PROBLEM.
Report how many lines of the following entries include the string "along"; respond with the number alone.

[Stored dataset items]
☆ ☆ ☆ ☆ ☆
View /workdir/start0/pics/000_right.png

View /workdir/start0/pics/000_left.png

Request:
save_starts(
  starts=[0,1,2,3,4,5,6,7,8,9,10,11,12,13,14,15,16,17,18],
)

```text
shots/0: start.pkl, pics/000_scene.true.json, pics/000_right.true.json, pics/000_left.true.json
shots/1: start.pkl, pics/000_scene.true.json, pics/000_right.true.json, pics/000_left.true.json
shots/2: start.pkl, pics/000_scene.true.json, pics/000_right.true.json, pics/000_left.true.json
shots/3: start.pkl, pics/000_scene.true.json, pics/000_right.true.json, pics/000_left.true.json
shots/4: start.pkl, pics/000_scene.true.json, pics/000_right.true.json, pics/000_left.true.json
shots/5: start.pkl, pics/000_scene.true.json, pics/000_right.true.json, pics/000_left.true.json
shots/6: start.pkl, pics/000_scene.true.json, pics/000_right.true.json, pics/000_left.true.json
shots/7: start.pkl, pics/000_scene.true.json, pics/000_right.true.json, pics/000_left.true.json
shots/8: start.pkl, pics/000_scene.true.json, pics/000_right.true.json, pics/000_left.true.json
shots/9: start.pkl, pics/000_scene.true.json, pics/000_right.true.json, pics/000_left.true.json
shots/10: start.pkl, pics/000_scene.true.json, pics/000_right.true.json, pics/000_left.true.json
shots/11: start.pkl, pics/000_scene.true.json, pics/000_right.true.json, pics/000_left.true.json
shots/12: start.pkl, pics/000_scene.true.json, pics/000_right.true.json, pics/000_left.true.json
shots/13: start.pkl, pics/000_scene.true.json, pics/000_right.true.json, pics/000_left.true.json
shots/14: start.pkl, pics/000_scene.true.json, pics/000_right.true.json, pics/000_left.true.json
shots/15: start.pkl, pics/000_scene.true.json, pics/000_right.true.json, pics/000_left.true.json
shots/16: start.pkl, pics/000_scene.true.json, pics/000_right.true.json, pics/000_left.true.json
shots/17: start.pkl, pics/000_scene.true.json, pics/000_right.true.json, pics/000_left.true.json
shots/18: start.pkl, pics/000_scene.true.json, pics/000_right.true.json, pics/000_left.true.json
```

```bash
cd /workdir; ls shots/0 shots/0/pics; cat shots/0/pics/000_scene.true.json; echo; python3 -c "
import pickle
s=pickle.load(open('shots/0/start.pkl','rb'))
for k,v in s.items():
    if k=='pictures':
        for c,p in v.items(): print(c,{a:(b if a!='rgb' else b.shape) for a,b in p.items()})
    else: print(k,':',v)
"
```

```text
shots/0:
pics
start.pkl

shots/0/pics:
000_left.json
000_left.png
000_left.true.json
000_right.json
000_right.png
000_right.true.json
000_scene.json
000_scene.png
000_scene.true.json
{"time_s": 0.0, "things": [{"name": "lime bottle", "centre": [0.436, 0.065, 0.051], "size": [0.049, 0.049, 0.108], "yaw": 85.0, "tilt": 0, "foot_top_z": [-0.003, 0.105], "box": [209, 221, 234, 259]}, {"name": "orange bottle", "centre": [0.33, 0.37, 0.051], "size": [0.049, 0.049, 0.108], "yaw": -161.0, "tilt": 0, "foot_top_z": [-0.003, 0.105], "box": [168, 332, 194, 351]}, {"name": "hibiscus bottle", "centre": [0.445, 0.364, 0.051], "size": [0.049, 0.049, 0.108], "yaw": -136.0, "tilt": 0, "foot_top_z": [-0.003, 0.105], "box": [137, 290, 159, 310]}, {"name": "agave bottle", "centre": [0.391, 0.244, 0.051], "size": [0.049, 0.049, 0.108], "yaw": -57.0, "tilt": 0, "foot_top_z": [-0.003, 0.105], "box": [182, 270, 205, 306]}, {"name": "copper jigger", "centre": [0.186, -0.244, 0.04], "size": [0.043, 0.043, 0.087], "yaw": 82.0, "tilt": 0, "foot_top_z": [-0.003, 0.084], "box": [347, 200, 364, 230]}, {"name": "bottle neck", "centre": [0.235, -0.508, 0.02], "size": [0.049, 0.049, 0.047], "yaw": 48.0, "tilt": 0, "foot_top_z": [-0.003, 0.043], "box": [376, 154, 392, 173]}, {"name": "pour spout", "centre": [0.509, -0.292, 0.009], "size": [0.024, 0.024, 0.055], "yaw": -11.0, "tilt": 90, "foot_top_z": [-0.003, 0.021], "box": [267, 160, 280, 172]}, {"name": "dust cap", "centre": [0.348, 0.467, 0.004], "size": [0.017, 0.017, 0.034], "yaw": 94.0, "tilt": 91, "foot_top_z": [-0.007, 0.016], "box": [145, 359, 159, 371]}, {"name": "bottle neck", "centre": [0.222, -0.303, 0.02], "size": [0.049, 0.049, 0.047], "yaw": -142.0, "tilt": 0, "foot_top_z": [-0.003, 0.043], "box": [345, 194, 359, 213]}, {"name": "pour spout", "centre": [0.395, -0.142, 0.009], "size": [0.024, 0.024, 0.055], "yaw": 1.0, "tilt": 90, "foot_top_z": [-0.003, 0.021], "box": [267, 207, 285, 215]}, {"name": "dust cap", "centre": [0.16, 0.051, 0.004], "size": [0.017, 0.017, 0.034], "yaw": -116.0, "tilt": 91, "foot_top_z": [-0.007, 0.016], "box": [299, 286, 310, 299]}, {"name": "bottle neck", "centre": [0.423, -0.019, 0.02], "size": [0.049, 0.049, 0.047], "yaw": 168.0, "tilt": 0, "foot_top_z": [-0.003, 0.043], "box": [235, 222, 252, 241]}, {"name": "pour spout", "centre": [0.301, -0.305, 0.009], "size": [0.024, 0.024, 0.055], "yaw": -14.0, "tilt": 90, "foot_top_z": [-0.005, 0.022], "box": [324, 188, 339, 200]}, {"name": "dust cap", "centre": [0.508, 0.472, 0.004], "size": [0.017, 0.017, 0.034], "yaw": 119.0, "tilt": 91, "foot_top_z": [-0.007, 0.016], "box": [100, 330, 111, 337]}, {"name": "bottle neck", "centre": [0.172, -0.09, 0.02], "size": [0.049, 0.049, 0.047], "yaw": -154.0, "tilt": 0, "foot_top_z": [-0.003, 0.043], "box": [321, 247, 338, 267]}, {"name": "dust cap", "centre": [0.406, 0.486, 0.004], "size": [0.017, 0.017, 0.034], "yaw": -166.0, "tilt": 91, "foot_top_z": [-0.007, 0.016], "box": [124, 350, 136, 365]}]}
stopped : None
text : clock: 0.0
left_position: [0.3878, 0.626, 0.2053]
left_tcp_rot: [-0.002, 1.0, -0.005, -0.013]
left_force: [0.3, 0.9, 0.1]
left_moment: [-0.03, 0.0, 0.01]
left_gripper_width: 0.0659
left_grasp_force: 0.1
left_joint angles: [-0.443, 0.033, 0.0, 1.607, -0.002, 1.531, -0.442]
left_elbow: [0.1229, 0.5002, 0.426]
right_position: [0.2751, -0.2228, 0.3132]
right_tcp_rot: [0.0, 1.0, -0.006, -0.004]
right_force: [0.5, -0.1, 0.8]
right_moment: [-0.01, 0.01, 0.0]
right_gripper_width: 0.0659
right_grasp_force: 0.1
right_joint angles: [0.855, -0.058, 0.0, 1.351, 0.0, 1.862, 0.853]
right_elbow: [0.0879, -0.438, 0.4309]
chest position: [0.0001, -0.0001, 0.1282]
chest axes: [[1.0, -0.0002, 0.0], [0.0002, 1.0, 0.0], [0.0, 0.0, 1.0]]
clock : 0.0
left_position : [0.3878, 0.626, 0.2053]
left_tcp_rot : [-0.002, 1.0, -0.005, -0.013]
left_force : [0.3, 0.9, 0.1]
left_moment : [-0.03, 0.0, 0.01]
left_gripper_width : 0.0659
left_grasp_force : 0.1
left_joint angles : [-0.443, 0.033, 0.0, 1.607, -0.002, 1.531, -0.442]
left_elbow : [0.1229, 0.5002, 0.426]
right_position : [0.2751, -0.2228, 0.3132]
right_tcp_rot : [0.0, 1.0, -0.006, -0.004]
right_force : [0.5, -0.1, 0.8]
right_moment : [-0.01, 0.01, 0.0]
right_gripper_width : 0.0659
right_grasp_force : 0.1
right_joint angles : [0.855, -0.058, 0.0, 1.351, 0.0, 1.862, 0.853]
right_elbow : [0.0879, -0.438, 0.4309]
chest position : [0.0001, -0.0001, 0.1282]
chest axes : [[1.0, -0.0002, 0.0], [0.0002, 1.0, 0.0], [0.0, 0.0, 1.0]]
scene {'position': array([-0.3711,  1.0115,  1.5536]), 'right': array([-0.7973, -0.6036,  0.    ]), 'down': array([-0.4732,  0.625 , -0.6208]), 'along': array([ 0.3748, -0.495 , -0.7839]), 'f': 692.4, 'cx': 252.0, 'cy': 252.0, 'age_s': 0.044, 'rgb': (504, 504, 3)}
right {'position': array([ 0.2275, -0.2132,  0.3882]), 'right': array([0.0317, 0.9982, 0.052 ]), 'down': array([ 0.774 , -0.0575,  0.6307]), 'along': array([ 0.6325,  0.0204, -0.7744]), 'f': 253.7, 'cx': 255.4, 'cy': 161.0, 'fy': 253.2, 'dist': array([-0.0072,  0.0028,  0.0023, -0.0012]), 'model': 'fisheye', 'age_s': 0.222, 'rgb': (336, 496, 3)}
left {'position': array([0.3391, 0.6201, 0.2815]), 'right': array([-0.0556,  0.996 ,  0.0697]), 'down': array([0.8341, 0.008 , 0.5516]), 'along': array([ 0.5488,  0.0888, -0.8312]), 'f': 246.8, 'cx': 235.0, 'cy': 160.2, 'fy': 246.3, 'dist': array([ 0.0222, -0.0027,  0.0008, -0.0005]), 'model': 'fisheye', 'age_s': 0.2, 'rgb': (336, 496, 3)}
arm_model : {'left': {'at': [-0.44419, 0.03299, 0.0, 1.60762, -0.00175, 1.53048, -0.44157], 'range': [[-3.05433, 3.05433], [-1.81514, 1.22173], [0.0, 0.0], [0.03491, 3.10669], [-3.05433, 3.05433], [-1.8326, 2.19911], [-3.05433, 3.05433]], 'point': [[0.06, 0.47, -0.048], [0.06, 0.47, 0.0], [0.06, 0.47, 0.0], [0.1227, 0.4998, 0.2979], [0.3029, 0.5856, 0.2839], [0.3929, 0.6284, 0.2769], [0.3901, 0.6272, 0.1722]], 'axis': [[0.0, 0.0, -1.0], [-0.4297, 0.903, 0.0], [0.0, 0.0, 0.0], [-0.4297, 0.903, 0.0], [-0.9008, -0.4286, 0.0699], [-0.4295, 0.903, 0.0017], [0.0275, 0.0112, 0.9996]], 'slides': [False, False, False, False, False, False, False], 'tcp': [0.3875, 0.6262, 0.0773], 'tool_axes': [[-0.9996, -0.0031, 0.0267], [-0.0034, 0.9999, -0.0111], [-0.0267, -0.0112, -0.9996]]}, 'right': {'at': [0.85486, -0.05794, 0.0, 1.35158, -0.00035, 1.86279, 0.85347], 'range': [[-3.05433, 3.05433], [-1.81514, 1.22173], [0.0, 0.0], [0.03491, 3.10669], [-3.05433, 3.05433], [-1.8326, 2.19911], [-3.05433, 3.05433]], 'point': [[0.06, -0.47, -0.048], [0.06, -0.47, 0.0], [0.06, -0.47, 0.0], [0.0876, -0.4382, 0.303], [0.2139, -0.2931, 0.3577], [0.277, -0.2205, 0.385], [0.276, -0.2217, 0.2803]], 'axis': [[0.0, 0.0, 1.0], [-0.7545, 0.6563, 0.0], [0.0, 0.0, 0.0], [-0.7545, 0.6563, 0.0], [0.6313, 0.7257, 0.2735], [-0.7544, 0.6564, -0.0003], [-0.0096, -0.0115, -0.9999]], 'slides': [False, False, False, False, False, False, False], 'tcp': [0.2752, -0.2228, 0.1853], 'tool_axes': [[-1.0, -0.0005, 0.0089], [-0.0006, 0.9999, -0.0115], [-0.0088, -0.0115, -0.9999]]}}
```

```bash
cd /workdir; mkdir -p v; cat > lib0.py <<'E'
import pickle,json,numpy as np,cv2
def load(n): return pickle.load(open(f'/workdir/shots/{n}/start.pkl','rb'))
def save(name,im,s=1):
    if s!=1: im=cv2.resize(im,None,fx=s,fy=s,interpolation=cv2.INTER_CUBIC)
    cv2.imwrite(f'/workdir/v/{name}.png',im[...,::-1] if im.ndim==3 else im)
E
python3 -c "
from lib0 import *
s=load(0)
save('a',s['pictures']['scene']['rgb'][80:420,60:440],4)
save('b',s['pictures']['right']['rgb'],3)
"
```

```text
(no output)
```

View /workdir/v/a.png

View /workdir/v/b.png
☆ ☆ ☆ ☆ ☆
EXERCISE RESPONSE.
3